The table in front of them was already organized in such a way that J.T. could only sit in one location, directly across Mr. Belikoff. Salad, iced tea and water were already in place.

“I believe in eating on a timely basis, Mr. Richardson, so I hope you are hungry enough to join me for a light meal while we meet.”

“Of course,” J.T. answered.

As he accommodated himself in the chair, J.T. sensed the energy of an assertive, powerful personality beneath the deceptively frail-looking body. He could feel the old man's eyes on him as he squeezed his large frame into the less-than-adequately sized wicker chair, only to follow that by fumbling with the monogramed cotton napkin.

“I understand how confusing this situation must be,” Mr. Belikoff continued. “After all, I haven't even shared why I requested a meeting with you.”

“It's all right,” J.T. responded. “In my profession, one has to be ready to negotiate unanticipated requests.”

“Ah,” replied Mr. Belikoff, “so you're something of a pragmatist.”

J.T. considered this for a split second before responding. He could feel his insides knotting up into tightly wrung lumps. “Actually, I'm more a man of faith, but when it comes to work, I do employ a practical, professional approach.”

Mr. Belikoff leaned back in his chair and gazed at J.T. for a couple of seconds, a slight hint of worry briefly passing across his brow before he leaned forward and picked up his fork. “Good. That's good to hear. Why don't we eat while we talk,” he said, signaling J.T. to follow.

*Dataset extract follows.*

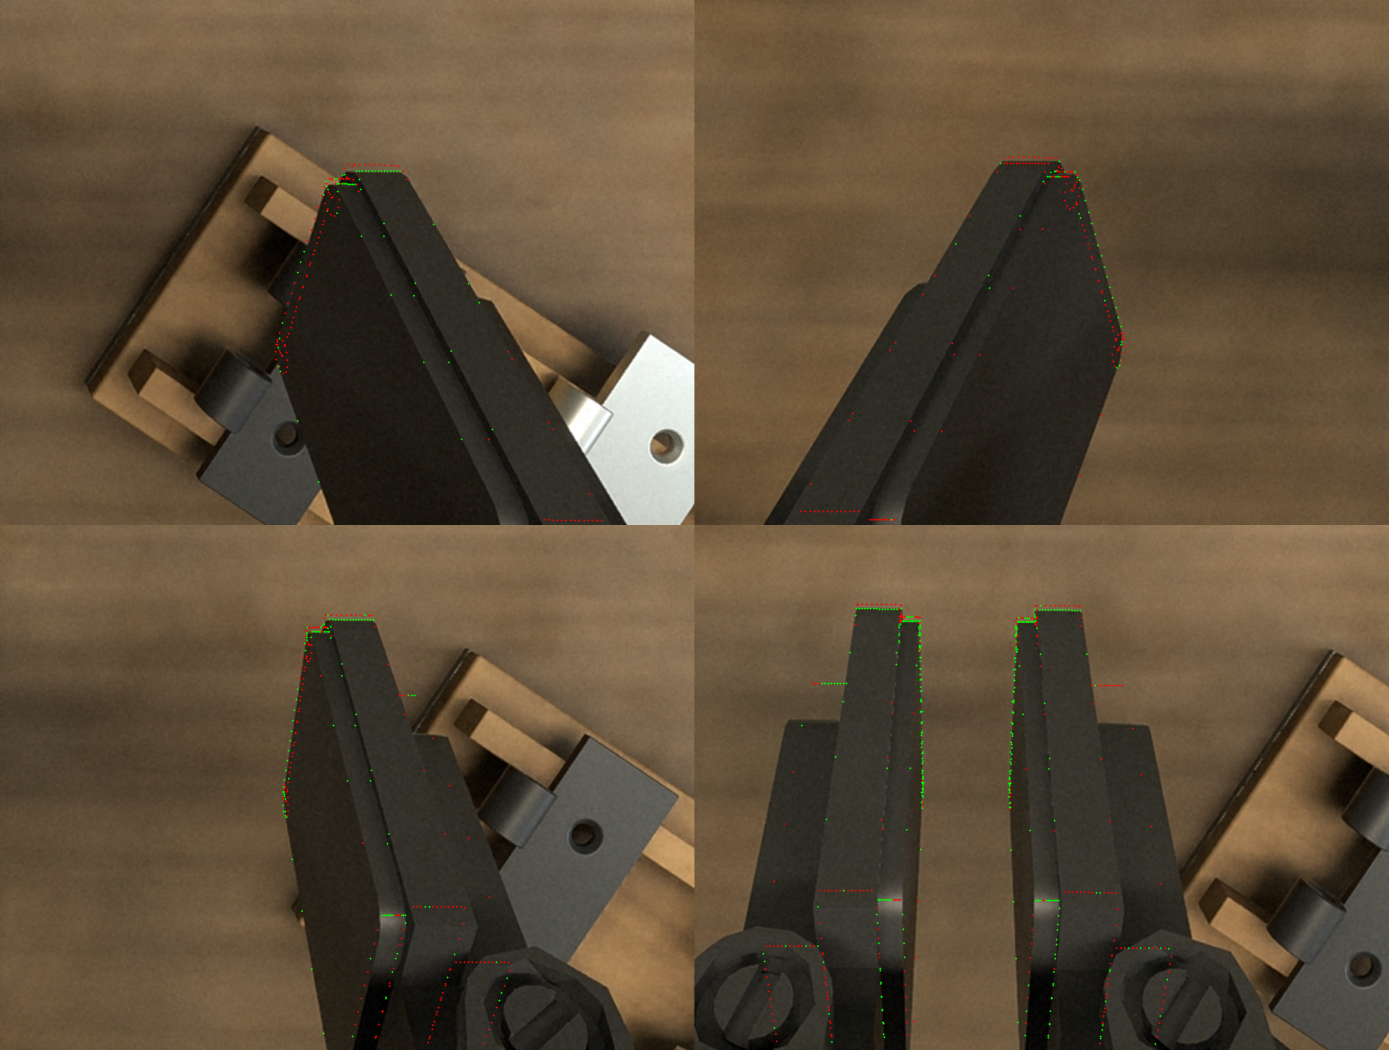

“All right, then,” he continued, “I may as well not beat around the bush, since our time together today will be short, after all.”

J.T. nodded, indicating his acceptance more than his approval, particularly as his increasingly hyperactive and over-wrung gut gave no indication of undoing itself and calming down.

“I didn't call you over here to speak about the university. I called you here to speak with you about your father.”

“Excuse me?” J.T. guffawed.

“Apologies, this is something of a shock, it would seem.”

“Why would...?” J.T. began.

“Mr. Richardson, let me explain. Please continue eating. The main course will be out shortly. First, I must ask you to understand this conversation is strictly personal and confidential. I have informed Jim as such. Only he and I know I wanted to talk to you about personal matters in no way related to the university. This meeting will have no impact on my relationship with the school whatsoever. Jim will not ask you for any details of this meeting, and he has assured me he will instruct your immediate supervisors to do the same.”

The fact that these two powerful men met to discuss J.T.'s role in this meeting didn't sit well with him at that moment. It left him feeling as if he were less than his own man.

“Please,” Mr. Belikoff implored once more, “try the salad. It's very good.”

“Honestly, it's hard to focus on food right now,” J.T. answered, hoping that his demeanor was still calm, still professional.

Mr. Belikoff paused with his fork midway up. “I understand,” he said. “Perhaps it's better if you ask me a few questions.”

J.T. thought about this and felt that as much as he wanted to take over the conversation, he may not be in a good position to do so, given how intensely charged his entire body seemed to feel. “No,” he thought and spoke aloud, “I think it'll be best to hear what you've already prepared to say.”

“Very well, very practical, indeed,” Mr. Belikoff said and began to share a story about his late sister, who had met a man on these very grounds when she was a young woman, a man she would not be allowed to love.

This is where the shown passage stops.